While volunteers at the American Afghan Alliance of Georgia were still carrying in donated coats, shoes, and a sewing machine, the family they were bringing the items for shook out a gold-colored tablecloth and laid it on the floor. Before the volunteers could put the donations down, the mother, who spoke no English, motioned for them to sit cross-legged on the floor, where she began serving them lunch — a spiced egg dish and flat, round bread, sprinkled with sesame seeds. This family had escaped from Afghanistan just months earlier, arriving in Atlanta with almost nothing. But their first thought was not about the donations of shiny American goods the volunteers had brought. Instead, their first thought was to take care of the volunteers — the people trying to help them.

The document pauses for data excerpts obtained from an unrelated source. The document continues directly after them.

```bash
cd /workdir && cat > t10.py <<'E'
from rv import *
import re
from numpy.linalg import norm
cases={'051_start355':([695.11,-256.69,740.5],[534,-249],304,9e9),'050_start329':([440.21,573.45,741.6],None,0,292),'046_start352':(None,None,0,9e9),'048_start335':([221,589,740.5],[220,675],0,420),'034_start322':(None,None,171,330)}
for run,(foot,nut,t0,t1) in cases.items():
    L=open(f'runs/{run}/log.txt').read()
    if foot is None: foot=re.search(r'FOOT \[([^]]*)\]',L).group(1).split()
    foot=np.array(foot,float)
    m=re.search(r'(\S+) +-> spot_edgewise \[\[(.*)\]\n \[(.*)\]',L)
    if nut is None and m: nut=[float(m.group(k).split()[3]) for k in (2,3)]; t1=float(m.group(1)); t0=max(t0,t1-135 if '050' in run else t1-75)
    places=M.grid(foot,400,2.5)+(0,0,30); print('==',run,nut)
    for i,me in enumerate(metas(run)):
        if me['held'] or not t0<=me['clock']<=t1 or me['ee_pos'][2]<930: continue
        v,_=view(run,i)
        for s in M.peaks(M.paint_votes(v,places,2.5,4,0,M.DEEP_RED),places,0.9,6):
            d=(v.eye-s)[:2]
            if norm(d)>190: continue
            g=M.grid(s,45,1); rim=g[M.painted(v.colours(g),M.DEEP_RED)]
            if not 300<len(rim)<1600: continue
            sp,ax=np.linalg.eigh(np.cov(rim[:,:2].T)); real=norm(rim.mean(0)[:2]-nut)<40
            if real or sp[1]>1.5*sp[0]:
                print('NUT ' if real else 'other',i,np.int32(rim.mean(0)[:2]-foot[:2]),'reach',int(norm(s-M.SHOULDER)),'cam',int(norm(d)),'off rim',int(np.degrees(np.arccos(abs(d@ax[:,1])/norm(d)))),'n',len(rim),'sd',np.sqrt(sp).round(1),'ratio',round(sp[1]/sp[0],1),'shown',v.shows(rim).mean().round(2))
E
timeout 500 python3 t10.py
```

This family had been evacuated by U.S. troops after President Joe Biden announced on May 1, 2021, that after 20 years in Afghanistan, U.S. troops would be withdrawing fully from military bases there. This resulted in Taliban forces capturing the Afghan capital, Kabul, on August 30, 2021. Since then, thousands of Afghan immigrants who had helped U.S. troops or were employed by the U.S. government fled to the U.S. to escape the Taliban. Many families left behind not only belongings, but also their careers, bank accounts, and family members to rebuild their lives here in the U.S. The AAAG supports these families through donations of money, clothing, furniture, household goods, and through community building to help them get back on their feet.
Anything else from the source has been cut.